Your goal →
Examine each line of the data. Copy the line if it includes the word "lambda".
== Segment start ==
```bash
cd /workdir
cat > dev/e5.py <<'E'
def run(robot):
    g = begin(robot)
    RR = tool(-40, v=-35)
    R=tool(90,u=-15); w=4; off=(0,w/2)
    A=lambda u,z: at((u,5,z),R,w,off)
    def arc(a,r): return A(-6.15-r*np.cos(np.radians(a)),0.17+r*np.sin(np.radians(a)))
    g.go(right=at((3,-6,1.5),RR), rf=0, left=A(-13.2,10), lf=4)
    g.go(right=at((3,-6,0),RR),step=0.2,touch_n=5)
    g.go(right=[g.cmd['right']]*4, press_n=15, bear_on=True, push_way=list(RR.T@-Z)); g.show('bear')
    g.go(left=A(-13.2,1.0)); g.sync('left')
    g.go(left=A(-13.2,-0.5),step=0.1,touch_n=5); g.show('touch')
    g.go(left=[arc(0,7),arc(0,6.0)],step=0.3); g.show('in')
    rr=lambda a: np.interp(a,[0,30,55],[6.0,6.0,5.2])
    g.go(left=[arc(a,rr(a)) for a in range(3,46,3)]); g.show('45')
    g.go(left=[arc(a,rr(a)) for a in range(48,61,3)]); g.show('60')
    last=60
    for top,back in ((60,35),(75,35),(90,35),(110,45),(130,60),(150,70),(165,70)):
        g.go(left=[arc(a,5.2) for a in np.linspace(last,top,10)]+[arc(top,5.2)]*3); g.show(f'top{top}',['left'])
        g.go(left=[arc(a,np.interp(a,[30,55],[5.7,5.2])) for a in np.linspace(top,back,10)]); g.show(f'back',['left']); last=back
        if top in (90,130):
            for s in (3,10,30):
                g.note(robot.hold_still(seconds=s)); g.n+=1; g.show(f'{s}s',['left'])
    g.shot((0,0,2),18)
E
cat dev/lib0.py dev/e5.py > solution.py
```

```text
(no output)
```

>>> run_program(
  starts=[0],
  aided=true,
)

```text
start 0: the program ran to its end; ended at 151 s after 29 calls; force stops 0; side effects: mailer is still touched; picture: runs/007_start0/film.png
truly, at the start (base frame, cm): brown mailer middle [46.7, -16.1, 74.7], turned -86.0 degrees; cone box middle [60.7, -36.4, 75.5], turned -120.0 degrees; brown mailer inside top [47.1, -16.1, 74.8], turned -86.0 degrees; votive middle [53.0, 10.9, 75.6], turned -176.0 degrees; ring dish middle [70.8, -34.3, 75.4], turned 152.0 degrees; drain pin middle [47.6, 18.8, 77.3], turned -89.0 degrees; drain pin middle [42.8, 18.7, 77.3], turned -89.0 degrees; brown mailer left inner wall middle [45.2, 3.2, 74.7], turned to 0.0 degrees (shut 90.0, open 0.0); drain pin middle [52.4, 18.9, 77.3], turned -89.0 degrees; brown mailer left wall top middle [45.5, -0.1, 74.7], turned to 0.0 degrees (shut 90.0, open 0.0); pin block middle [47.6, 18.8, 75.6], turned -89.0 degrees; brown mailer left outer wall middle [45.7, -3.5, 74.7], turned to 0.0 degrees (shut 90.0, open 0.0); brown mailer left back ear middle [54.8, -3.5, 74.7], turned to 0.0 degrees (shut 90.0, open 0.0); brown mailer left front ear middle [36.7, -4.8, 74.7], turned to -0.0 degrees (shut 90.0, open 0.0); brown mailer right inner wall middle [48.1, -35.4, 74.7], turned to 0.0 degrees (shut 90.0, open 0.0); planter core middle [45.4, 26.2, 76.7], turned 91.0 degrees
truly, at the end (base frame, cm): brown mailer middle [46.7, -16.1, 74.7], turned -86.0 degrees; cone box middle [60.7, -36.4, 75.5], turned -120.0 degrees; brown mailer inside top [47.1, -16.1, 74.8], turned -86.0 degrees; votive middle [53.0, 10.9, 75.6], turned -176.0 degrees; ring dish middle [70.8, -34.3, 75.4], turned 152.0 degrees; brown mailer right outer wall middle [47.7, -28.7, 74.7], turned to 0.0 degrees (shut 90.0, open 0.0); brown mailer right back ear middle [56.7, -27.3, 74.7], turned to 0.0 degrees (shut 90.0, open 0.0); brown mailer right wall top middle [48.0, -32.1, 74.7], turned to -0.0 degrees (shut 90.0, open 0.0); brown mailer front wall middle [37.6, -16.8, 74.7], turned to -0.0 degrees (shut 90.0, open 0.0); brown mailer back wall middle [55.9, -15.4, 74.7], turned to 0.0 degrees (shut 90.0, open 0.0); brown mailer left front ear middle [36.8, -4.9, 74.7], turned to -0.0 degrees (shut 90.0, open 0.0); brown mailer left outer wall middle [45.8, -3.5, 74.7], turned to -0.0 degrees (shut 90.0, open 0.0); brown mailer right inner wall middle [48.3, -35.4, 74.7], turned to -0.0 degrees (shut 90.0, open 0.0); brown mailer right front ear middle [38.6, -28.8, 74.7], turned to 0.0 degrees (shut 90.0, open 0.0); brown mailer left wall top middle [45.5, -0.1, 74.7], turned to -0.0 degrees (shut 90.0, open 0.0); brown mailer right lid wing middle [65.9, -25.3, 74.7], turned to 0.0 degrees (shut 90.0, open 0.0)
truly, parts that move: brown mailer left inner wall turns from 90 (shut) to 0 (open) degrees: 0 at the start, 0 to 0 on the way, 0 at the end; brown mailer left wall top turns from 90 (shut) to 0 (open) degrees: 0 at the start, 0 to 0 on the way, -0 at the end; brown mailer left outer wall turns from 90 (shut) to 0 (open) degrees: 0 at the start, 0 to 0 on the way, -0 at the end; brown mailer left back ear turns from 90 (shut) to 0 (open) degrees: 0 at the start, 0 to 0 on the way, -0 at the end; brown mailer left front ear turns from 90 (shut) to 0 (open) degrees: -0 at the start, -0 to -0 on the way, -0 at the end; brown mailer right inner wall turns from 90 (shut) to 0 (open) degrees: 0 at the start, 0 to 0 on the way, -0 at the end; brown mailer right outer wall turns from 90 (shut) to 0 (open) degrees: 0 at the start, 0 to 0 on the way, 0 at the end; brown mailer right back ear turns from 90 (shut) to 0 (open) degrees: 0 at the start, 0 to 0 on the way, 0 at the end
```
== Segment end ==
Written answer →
    A=lambda u,z: at((u,5,z),R,w,off)
    rr=lambda a: np.interp(a,[0,30,55],[6.0,6.0,5.2])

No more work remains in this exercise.